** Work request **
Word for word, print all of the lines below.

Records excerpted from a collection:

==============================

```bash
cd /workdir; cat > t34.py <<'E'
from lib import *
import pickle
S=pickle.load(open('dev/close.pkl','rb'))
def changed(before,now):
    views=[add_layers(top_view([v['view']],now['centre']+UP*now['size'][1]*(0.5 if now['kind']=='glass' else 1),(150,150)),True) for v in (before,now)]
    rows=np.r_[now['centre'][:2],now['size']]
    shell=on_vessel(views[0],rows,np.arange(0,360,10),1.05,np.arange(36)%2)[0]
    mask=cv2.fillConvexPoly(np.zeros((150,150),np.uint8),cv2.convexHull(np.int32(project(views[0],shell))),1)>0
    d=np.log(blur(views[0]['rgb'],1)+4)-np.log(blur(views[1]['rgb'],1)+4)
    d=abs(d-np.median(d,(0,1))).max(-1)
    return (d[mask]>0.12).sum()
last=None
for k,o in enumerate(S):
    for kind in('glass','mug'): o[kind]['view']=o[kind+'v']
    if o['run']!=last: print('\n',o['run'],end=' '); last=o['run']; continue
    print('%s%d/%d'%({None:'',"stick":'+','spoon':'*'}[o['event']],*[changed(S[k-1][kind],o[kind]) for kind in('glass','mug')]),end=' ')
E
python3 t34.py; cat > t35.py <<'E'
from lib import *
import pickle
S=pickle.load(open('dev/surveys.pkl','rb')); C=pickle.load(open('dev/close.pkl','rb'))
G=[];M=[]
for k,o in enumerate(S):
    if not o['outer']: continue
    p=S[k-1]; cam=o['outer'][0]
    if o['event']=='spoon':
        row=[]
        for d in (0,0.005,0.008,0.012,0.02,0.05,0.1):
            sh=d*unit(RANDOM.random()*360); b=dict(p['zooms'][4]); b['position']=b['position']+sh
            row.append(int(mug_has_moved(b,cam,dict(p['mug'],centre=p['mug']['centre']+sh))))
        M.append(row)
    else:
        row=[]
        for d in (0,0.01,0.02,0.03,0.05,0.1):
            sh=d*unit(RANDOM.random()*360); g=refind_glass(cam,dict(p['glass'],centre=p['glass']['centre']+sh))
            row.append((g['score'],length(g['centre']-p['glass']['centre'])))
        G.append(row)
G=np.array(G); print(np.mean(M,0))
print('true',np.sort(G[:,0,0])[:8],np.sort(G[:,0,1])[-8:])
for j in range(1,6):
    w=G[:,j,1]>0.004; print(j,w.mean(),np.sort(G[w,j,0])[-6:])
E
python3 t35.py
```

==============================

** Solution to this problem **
```bash
cd /workdir; cat > t34.py <<'E'
from lib import *
import pickle
S=pickle.load(open('dev/close.pkl','rb'))
def changed(before,now):
    views=[add_layers(top_view([v['view']],now['centre']+UP*now['size'][1]*(0.5 if now['kind']=='glass' else 1),(150,150)),True) for v in (before,now)]
    rows=np.r_[now['centre'][:2],now['size']]
    shell=on_vessel(views[0],rows,np.arange(0,360,10),1.05,np.arange(36)%2)[0]
    mask=cv2.fillConvexPoly(np.zeros((150,150),np.uint8),cv2.convexHull(np.int32(project(views[0],shell))),1)>0
    d=np.log(blur(views[0]['rgb'],1)+4)-np.log(blur(views[1]['rgb'],1)+4)
    d=abs(d-np.median(d,(0,1))).max(-1)
    return (d[mask]>0.12).sum()
last=None
for k,o in enumerate(S):
    for kind in('glass','mug'): o[kind]['view']=o[kind+'v']
    if o['run']!=last: print('\n',o['run'],end=' '); last=o['run']; continue
    print('%s%d/%d'%({None:'',"stick":'+','spoon':'*'}[o['event']],*[changed(S[k-1][kind],o[kind]) for kind in('glass','mug')]),end=' ')
E
python3 t34.py; cat > t35.py <<'E'
from lib import *
import pickle
S=pickle.load(open('dev/surveys.pkl','rb')); C=pickle.load(open('dev/close.pkl','rb'))
G=[];M=[]
for k,o in enumerate(S):
    if not o['outer']: continue
    p=S[k-1]; cam=o['outer'][0]
    if o['event']=='spoon':
        row=[]
        for d in (0,0.005,0.008,0.012,0.02,0.05,0.1):
            sh=d*unit(RANDOM.random()*360); b=dict(p['zooms'][4]); b['position']=b['position']+sh
            row.append(int(mug_has_moved(b,cam,dict(p['mug'],centre=p['mug']['centre']+sh))))
        M.append(row)
    else:
        row=[]
        for d in (0,0.01,0.02,0.03,0.05,0.1):
            sh=d*unit(RANDOM.random()*360); g=refind_glass(cam,dict(p['glass'],centre=p['glass']['centre']+sh))
            row.append((g['score'],length(g['centre']-p['glass']['centre'])))
        G.append(row)
G=np.array(G); print(np.mean(M,0))
print('true',np.sort(G[:,0,0])[:8],np.sort(G[:,0,1])[-8:])
for j in range(1,6):
    w=G[:,j,1]>0.004; print(j,w.mean(),np.sort(G[w,j,0])[-6:])
E
python3 t35.py
```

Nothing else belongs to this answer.